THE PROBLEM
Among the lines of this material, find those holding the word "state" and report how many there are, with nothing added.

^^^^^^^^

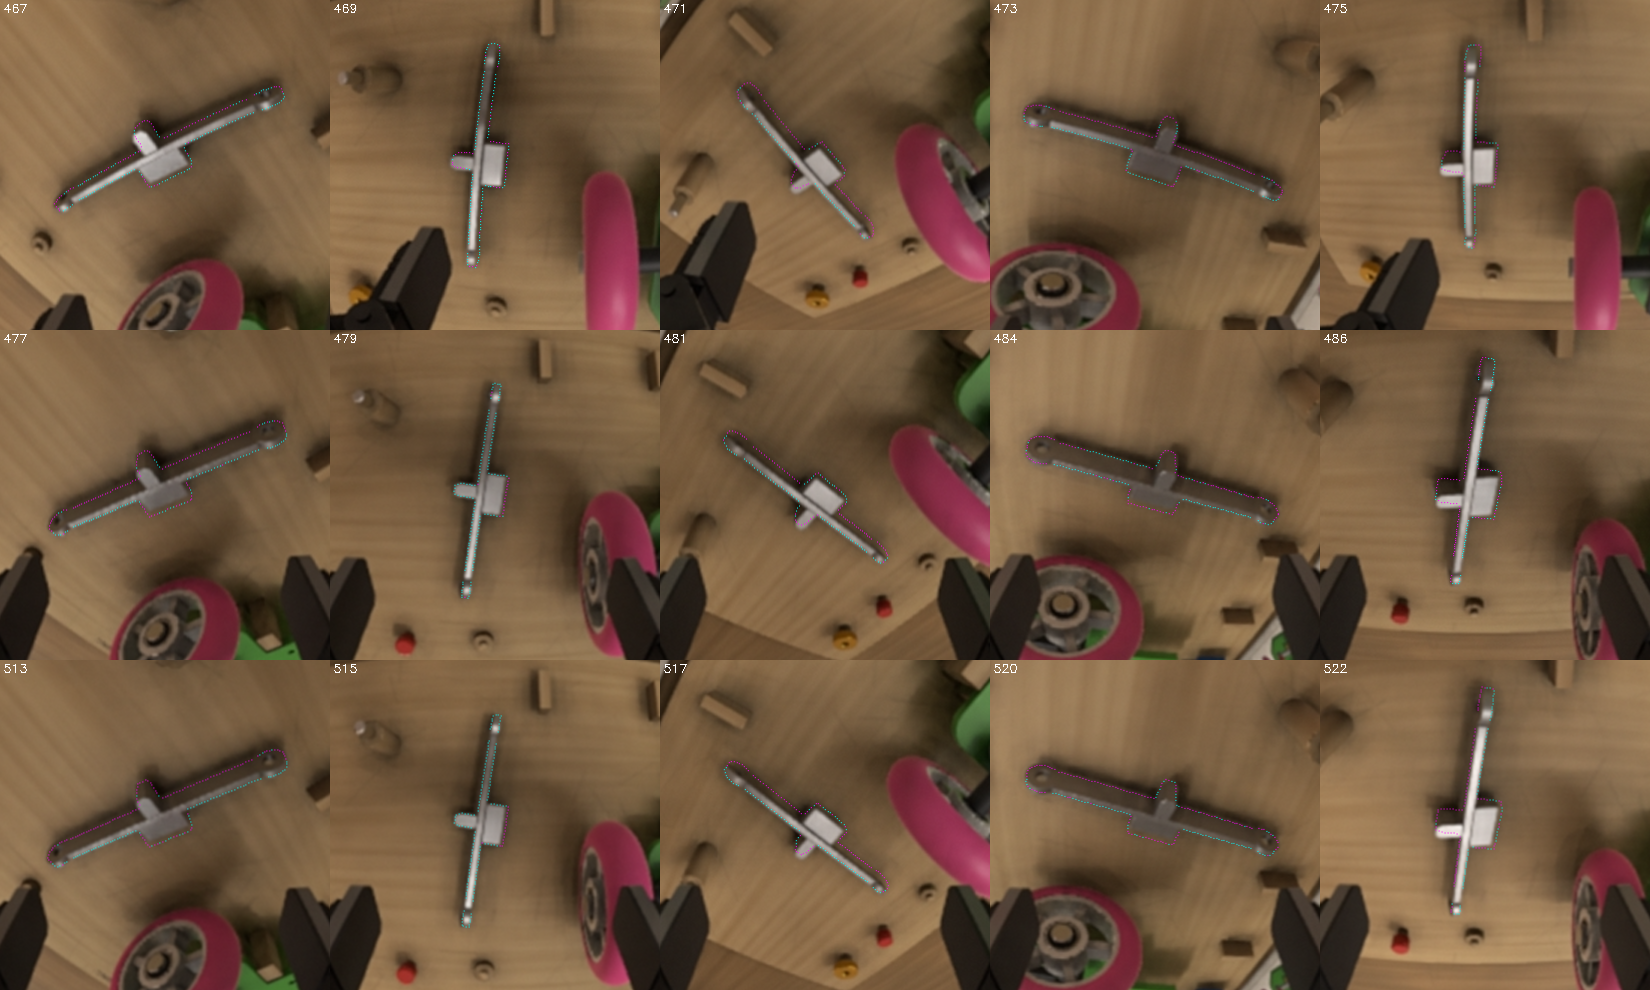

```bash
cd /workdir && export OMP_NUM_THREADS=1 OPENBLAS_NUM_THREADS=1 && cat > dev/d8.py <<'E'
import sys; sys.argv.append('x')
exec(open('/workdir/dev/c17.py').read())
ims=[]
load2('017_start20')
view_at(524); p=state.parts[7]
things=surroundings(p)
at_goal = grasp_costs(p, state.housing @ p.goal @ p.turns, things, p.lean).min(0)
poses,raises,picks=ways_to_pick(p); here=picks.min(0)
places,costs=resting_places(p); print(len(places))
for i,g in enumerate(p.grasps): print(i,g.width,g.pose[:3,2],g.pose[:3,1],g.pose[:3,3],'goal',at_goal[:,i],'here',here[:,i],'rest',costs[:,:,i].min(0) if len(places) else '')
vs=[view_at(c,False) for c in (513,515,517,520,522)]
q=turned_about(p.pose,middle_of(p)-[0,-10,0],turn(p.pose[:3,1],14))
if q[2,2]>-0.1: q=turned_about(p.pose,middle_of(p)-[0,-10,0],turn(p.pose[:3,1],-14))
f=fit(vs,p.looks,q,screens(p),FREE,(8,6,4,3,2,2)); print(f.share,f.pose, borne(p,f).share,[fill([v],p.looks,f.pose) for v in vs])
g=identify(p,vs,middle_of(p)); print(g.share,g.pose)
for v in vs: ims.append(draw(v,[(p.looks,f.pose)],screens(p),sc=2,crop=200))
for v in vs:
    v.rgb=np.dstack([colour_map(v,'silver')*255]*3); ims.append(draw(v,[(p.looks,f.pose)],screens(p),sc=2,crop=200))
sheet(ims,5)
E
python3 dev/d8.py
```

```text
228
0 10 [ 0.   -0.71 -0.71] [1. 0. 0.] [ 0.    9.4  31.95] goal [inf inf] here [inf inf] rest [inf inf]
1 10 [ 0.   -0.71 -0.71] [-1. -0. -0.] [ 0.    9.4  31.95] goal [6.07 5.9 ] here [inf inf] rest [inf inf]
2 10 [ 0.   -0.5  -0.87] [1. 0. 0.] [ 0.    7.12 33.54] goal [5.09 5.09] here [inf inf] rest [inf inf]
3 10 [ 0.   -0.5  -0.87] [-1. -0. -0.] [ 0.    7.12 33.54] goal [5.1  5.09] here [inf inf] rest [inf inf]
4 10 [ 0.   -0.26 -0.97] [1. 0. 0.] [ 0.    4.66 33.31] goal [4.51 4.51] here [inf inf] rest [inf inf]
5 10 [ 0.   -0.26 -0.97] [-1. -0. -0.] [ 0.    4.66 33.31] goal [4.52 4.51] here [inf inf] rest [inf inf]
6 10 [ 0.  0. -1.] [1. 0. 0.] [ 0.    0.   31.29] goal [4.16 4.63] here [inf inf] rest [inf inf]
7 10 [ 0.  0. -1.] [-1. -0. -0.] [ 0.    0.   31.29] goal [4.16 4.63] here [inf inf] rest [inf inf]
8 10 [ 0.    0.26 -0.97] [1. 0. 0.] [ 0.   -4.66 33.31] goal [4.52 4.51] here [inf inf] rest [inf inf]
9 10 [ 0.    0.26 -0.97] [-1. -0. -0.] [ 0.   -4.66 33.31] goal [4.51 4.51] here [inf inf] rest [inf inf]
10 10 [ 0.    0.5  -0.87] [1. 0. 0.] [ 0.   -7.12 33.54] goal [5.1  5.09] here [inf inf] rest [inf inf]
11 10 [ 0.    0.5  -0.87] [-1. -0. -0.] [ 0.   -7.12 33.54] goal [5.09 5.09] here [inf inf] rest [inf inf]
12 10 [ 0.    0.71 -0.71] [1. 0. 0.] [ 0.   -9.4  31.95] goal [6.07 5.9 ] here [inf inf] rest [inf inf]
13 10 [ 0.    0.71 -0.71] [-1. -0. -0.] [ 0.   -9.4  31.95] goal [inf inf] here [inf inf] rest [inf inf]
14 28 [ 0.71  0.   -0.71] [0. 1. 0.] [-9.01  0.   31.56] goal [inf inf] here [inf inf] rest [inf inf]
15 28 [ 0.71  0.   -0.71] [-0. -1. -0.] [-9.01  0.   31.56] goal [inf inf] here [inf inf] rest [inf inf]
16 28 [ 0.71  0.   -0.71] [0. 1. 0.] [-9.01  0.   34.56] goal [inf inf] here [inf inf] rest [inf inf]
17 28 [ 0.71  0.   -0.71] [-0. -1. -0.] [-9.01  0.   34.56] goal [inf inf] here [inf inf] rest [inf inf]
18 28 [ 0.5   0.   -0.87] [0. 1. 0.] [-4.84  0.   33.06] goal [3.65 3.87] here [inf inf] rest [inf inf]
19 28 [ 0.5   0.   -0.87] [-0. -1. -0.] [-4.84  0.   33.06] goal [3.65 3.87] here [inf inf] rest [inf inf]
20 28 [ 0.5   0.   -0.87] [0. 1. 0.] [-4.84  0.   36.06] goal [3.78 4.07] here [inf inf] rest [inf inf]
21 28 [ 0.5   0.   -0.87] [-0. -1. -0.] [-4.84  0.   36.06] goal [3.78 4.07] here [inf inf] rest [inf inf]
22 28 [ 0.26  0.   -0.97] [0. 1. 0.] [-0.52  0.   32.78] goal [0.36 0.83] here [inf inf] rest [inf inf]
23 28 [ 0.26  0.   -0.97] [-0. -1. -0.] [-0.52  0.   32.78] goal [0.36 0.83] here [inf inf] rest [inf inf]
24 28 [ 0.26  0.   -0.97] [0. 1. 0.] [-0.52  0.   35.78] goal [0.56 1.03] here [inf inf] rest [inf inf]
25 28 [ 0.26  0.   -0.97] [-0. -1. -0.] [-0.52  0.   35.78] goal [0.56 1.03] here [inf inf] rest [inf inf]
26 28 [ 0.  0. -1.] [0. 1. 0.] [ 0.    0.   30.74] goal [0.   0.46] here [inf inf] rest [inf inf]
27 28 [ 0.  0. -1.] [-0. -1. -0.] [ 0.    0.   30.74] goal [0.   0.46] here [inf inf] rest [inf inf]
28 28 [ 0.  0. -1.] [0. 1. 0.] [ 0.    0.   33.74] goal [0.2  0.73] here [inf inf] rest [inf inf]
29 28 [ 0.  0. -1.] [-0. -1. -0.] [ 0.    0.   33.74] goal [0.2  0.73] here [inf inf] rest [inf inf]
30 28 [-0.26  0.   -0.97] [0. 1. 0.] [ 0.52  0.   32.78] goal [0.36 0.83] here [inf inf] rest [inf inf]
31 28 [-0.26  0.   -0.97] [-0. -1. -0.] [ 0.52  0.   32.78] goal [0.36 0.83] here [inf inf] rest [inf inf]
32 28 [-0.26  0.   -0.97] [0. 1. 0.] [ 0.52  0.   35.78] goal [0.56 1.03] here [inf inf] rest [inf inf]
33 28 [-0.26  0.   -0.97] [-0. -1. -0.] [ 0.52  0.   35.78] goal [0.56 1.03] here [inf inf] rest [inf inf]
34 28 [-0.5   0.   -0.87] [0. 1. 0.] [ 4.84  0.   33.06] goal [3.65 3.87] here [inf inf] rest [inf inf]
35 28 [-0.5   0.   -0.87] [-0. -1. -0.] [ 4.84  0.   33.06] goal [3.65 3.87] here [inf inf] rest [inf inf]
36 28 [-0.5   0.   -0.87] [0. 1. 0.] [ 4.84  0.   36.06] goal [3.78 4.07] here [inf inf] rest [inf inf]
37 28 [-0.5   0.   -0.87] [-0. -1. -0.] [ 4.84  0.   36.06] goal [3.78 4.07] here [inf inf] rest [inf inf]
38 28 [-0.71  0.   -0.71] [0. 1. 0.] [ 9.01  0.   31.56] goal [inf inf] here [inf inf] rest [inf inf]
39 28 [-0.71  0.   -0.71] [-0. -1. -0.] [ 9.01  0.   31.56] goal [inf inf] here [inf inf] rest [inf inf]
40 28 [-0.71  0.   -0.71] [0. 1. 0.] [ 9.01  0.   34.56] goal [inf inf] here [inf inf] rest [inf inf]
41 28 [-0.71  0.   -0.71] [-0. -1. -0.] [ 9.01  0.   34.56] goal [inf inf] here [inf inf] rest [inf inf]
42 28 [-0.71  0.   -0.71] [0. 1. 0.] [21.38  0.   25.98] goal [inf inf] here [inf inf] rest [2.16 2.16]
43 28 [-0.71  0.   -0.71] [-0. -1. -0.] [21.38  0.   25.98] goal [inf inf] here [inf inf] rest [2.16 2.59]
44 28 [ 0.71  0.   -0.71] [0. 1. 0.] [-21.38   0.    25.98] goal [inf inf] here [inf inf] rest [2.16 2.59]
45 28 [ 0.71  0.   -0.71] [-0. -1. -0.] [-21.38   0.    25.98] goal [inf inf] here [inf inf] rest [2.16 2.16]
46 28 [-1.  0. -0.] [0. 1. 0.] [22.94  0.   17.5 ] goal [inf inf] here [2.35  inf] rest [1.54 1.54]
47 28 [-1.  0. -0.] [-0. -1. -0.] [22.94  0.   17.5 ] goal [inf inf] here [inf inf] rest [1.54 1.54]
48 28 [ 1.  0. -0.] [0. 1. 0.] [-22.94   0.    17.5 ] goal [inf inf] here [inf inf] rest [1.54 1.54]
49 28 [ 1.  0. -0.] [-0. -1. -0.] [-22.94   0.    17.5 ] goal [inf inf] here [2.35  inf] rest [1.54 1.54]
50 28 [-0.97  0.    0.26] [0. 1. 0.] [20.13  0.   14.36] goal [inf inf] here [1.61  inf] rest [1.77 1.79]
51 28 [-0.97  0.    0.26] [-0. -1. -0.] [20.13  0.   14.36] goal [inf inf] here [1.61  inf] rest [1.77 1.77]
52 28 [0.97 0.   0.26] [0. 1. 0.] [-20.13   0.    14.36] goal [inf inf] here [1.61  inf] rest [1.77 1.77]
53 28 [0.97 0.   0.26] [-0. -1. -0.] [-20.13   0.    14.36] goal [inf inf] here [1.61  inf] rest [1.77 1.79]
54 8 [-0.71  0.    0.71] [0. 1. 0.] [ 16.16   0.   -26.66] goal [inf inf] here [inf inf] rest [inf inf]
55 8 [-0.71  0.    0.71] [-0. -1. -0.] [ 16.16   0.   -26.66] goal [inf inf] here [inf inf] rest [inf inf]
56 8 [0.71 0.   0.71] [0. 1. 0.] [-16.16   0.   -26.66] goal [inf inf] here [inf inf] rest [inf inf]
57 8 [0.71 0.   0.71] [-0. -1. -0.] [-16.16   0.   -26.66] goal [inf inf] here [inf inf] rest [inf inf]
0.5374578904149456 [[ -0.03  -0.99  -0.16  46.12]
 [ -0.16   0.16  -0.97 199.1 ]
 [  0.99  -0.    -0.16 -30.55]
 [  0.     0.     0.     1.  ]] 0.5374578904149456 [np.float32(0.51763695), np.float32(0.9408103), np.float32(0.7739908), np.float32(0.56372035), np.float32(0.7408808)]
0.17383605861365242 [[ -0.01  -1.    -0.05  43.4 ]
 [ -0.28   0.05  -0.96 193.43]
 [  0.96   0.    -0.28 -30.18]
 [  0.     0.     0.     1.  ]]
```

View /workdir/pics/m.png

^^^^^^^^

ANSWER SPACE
2